“This is the 23rd day of my participation in the November Gwen Challenge. See details of the event: The Last Gwen Challenge 2021”.

preface

Using Python to realize the air quality data analysis and visualization of Beijing, Shanghai, Guangzhou and Shenzhen in 2018. Without further ado.

Let’s have a good time

The development tools

Python version: 3.6.4

Related modules:

Requests the module

Numpy module

Pandas module

Pyecharts module;

And some modules that come with Python.

Environment set up

Install Python and add it to the environment variables. PIP installs the required related modules.

Web analytics

Annual AQI trend chart of Beijing, Shanghai, Guangzhou and Shenzhen

Here is a simple popular science about AQI, PM2.5 knowledge

Extract the data

Get data code

import time
import requests
from bs4 import BeautifulSoup

headers = {
    'User-Agent':'the Mozilla / 5.0 (Windows NT 6.1; WOW64) AppleWebKit/537.36 (KHTML, like Gecko) Chrome/63.0.3239.132 Safari/537.36'
}
for i in range(1.13):
    time.sleep(5)
    Convert 1 to 01
    url = 'http://www.tianqihoubao.com/aqi/tianjin-2017' + str("%02d" % i) + '.html'
    response = requests.get(url=url, headers=headers)
    soup = BeautifulSoup(response.text, 'html.parser')
    tr = soup.find_all('tr')
    # Remove the TAB bar
    for j in tr[1:]:
        td = j.find_all('td')
        Date = td[0].get_text().strip()
        Quality_grade = td[1].get_text().strip()
        AQI = td[2].get_text().strip()
        AQI_rank = td[3].get_text().strip()
        PM = td[4].get_text()
        with open('air_tianjin_2017.csv'.'a+', encoding='utf-8-sig'as f:
            f.write(Date + ', ' + Quality_grade + ', ' + AQI + ', ' + AQI_rank + ', ' + PM + '\n')
Copy the code

Data Obtained Successfully

Let’s start with Tianjin

AQI annual trend chart

92.5 is the average annual AQI value.

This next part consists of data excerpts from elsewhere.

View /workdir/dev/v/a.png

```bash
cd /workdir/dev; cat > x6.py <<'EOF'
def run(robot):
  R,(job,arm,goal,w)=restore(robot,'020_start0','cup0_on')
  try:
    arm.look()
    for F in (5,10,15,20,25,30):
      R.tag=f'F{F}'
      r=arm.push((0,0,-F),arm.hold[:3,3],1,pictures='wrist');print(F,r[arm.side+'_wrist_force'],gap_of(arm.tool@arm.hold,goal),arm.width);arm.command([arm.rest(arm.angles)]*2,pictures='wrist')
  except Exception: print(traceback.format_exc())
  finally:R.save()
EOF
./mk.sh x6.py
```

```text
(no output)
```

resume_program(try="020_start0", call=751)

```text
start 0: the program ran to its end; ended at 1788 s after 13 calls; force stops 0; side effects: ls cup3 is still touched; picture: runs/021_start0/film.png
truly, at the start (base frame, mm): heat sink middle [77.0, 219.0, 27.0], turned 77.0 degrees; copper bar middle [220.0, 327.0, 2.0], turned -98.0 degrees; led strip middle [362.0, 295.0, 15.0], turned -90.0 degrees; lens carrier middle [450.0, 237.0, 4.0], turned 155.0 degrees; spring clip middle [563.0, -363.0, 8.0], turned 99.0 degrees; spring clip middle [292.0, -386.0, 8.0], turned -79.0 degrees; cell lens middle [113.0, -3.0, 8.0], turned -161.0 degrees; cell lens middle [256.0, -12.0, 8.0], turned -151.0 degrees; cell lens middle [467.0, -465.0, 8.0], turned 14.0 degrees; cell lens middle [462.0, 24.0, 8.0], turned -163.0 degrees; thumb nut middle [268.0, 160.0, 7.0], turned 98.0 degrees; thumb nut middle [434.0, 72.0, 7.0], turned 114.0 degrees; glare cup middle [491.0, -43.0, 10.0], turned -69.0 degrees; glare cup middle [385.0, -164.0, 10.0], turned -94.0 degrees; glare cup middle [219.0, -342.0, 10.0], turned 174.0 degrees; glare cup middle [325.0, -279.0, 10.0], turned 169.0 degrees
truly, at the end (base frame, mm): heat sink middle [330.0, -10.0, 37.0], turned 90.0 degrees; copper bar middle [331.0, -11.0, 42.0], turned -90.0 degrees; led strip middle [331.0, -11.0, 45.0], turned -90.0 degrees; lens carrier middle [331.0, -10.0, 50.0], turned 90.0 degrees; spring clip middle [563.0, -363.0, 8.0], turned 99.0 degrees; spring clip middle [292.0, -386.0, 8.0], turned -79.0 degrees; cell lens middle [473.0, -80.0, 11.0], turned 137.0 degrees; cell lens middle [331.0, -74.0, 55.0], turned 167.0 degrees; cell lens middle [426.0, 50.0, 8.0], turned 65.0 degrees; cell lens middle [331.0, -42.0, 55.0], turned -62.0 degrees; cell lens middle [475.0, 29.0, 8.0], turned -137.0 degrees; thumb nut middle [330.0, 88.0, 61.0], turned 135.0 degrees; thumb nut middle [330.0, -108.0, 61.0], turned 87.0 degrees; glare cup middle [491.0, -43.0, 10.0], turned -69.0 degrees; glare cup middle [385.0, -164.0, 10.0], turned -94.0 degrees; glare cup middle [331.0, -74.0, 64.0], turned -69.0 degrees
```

As can be seen from the above popular science knowledge, tianjin’s overall air quality in 2017 is only at the lower level of “good”, close to mild pollution.

Monthly trend chart of AQI

From the monthly chart, we can see that the air quality in January is the worst, and the air quality in August is the best. When it is not very good, it is at best a “good”!

AQI quarterly box chart

Box chart, a statistical chart showing a set of data dispersion data.

There are maximum, minimum, median and two quartiles in the data.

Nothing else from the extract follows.